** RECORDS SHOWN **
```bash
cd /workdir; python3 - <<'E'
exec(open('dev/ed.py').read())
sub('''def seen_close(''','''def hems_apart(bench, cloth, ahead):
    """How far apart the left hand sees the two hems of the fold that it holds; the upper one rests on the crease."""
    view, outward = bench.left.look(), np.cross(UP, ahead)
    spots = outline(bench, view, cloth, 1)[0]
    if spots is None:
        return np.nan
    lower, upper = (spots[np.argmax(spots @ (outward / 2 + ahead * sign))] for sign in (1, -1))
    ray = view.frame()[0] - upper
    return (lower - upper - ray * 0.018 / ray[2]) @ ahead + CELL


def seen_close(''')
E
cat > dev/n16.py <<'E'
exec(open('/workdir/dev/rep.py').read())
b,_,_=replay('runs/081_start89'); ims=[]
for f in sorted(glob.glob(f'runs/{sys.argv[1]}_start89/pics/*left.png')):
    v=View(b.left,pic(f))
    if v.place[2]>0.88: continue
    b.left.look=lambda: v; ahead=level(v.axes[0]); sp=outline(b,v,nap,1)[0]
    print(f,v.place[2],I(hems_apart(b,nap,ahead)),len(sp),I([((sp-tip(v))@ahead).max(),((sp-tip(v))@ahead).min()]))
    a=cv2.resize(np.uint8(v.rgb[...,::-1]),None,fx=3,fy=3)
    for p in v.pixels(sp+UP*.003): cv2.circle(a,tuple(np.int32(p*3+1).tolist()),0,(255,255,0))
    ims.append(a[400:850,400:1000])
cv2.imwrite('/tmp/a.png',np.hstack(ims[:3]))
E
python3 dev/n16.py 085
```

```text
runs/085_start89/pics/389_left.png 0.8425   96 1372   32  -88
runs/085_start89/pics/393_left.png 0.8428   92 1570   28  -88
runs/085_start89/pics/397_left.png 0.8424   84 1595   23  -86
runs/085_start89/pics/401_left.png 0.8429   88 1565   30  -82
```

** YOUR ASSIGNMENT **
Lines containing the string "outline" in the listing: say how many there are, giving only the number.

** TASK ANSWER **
2